Preparation process and layer structure of fully evaporated perovskite components

Process diagram:

■ Glass substrate → ITO deposition → P1 scribing (isolate front electrode).

■ Hole transport layer (spiro-TTB) → Perovskite absorption layer (co-evaporation) → Electron transport layer (C60/BCP) → Back electrode (Au/Ag).

■ P2 scribing (connecting back electrode and front electrode) → P3 scribing (isolating back electrode)

■ Full vacuum deposition avoids solvent interference of solution method, and laser scribing is a non-contact process, which is compatible with large-scale production. The laser system ensures that the environment is controllable (nitrogen protection) to reduce perovskite oxidation or water absorption.

▶ Full laser scribing interconnection technology

Laser Scribing Parameter Optimization and Morphology Analysis

Use 532 nm nanosecond laser to complete P1 (isolated front electrode), P2 (connected front and rear electrodes), P3 (isolated rear electrode) etching:

P1: energy density 2 J·cm⁻², speed 50 mm/s, line width 60 μm;

P2: energy density 0.35 J·cm⁻², speed 33 mm/s, line width 50 μm, contact resistance <1 Ω;

P3: energy density 0.3 J·cm⁻², speed 100 mm/s, line width 25 μm.

Performance verification:

Electrical characteristics: SEM-EDX shows that the P2 line completely removes ETL/perovskite/HTL, and the residual lead signal is <1%;

Geometric fill factor (GFF): 4 cm² component GFF=96%, 51 cm² component GFF=94%, better than the solution method (GFF≈85%);

Production compatibility: The single laser source process simplifies the complexity of the equipment, and the etching speed (up to 100 mm/s) supports mass production cycles >1 piece/minute.

(A) PL imaging of 51 cm² perovskite absorption layer; (B) 4 cm² module LBIC; (C) 51 cm² module LBIC and local magnification

Uniformity: PL imaging shows that the luminescence intensity fluctuation of the 51 cm² perovskite layer is <5%, the signal is uniform, and the edge effect is minimal;

4 cm² module: the current signal is uniform, confirming the interlayer uniformity and low contact resistance.

51 cm² module: the signal decreases slightly (GFF from 96% → 94%), but it is still better than most solution-based modules.

The full evaporation process achieves large-area uniform deposition, and laser scribing does not introduce significant defects.

Perovskite module performance and loss analysis

(A) 4 cm² module PCE; (C) 51 cm² module PCE; (B) Scaled loss; (D) 51 cm² module MPP tracking

4 cm² module: PCE=18.0% (backward scan), FF=81%, Voc=5.5 V, Jsc=20.2 mA/cm².

51 cm² module: PCE=16.6% (backward scan), FF=82%, Voc=19.0 V, Jsc=19.1 mA/cm².
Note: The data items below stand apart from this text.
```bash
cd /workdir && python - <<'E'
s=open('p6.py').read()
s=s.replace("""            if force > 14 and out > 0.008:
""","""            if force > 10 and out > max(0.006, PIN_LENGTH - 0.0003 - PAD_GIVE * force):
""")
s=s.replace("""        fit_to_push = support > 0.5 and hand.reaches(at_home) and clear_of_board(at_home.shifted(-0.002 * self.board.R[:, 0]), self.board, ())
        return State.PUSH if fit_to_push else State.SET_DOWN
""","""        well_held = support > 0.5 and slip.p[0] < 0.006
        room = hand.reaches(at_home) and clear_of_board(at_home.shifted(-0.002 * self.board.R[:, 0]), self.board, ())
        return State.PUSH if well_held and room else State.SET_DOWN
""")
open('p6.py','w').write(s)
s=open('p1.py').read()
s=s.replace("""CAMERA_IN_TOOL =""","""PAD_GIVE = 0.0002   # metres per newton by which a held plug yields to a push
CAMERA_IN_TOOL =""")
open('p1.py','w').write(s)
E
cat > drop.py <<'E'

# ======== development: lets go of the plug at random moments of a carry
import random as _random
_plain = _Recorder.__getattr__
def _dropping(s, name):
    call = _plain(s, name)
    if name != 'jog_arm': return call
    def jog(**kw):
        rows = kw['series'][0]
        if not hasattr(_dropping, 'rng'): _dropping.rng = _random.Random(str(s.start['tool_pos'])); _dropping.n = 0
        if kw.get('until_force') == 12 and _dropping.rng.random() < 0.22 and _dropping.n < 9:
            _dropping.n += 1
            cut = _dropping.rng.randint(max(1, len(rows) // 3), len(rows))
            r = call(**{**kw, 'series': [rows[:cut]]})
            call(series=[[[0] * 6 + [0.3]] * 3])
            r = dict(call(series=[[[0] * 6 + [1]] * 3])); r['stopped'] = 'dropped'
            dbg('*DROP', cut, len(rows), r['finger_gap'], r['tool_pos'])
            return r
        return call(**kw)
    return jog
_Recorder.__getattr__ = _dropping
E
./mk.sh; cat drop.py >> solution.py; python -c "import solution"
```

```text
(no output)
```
Loss analysis: Of the total loss of 3.1%/dec from 4→51 cm², GFF contributes 2.2%, and other mechanisms (such as resistance, defects) only 0.9%. The stability of the 51 cm² module under MPP tracking, the efficiency maintained at 16.1% within 30 minutes.

The fully evaporated module remains efficient and stable over a large area.

Comparison of amplification losses of different technologies

■ Solution method (such as blade coating, slit coating) loses 6.9–7.2%/dec.

■ Full evaporation + laser scribing loses 3.1%/dec, which is close to traditional technologies such as CIGS (~3%) and c-Si (~2%).

■ Vapor deposition combined with laser scribing is currently the technical path with the lowest efficiency loss in perovskite amplification.

This study successfully achieved efficient large-scale amplification of perovskite components through the synergy of full evaporation layer manufacturing and full laser scribing. The full vacuum deposition process solves the problem of large-area uniformity, while single-source nanosecond laser scribing simplifies the interconnection process and reduces resistance loss. The resulting component still maintains an efficiency of 16.6% at an area of ​​51 cm², with an amplification loss of only 3.1%/dec, marking an important step for perovskite photovoltaics towards industrialization.